1. round (applications submitted from 01.04.2016 to 15.05.2016)

1. An Optimal Design of Systems and Control Units for Aircraft Cabin Pressurization

   The doctoral thesis will discuss the optimization of systems and control units that ensure aircraft cabin pressurization. Based on real requirements of the aircraft industry, the author intends to emphasize several major aspects related to the research and development within the given field. These aspects are as follows: a) verification of the design quality via hardware tests (PBA, the actual unit, and tests to determine the influence of the surrounding environment); b) safety of the design (FTA, namely, an analysis and solution of hazardous conditions). The tasks within this thesis are to be resolved in close cooperation with Honeywell International, Ltd.

   Tutor: Mikulka Jan, doc. Ing., Ph.D.

2. Fast reconstruction of electrical impedance tomography

   The aim of the thesis will be the research into the current state of solving methods of invers problem of electrical impedance tomography, algorithms using regularization techniques (Tichonov regularization, method of total variation). Emphasis will be placed on the paralellization of computational algorithms and their distribution to the graphics card. The implemented algorithms will be verified on experimentally obtained data of the real samples.

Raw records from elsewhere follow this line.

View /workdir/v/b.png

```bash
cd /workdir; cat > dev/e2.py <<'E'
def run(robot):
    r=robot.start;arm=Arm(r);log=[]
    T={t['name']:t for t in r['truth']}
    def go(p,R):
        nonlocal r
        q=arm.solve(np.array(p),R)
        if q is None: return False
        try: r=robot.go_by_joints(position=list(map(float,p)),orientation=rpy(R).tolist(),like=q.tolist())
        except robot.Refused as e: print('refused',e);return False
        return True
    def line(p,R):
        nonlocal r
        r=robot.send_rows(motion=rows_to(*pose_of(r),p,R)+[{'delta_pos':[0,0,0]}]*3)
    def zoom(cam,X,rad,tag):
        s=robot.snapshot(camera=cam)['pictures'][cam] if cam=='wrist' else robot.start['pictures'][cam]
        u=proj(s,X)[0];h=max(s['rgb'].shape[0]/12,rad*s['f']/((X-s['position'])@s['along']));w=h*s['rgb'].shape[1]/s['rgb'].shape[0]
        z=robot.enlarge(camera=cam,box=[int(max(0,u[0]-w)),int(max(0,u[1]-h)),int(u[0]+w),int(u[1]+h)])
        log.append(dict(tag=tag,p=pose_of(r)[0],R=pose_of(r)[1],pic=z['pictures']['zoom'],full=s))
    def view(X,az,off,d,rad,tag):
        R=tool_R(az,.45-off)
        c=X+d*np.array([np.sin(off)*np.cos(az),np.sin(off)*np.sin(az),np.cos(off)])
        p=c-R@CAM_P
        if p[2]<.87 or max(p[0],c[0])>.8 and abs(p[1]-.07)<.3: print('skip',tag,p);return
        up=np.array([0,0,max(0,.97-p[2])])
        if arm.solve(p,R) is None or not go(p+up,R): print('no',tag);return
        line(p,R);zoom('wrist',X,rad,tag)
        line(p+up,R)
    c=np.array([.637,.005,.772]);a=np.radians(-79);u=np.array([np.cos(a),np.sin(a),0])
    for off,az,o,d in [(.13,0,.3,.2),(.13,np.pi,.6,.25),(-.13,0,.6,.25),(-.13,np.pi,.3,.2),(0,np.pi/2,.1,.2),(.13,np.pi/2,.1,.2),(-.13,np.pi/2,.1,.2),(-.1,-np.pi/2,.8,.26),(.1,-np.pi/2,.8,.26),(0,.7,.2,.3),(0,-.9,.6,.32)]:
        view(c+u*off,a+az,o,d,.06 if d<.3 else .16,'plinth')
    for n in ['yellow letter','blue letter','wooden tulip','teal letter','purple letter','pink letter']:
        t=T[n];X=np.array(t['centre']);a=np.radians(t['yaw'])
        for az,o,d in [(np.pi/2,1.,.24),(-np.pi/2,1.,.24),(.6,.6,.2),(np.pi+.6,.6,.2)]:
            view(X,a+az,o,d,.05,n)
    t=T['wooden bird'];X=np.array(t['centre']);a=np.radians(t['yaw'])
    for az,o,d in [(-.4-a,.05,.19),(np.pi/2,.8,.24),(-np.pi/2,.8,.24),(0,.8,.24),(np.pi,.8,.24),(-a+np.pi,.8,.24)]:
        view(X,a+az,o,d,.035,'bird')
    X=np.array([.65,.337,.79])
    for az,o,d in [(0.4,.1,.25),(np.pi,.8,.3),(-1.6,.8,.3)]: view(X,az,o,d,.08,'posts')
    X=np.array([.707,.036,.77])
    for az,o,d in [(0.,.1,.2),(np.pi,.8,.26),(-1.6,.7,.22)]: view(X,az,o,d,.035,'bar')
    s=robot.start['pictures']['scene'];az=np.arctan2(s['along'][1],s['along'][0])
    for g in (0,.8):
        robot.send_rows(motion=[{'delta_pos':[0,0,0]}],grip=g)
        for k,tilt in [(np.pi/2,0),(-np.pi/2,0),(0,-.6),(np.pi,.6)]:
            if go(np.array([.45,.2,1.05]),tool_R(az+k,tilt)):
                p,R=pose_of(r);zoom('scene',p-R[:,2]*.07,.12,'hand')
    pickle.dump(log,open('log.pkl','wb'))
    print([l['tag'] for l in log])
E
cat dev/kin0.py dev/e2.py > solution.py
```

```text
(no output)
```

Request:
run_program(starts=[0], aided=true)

   Tutor: Mikulka Jan, doc. Ing., Ph.D.

3. The Theory of Nonlinear Acoustics in Relation to Inhomogeneous Locally Periodic Structures

   Nonlinear acoustics is a comparatively modern research discipline, whose primary focus lies within the propagation of acoustic waves in a nonlinear environment, modelling of the parametric acoustic field, and applications stemming from these areas. In this branch of science, major problems currently awaiting effective solution include, above all, the analytical description and numerical modelling of a non-linear environment. These two subdomains are complemented with another task element, namely the design of inhomogeneous, locally periodic structures, which enable us to target acoustic waves into a beam and to create nonlinear components, such as acoustic diodes. Further, the discussed research discipline may comprise a number of potential application subregions, for example, contactless material testing. Within the doctoral thesis, the student will characterize and analyze amplitude modulated acoustic waves of final amplitudes, and they will also provide an analysis of parametrically excited acoustic fields. In the wider context, one of the central aims of the thesis is to employ inhomogeneous periodic structures, methods for input signal processing, and carrier wave modulation to deepen the present knowledge of nonlinear acoustic interactions in liquids.

   Tutor: Mikulka Jan, doc. Ing., Ph.D.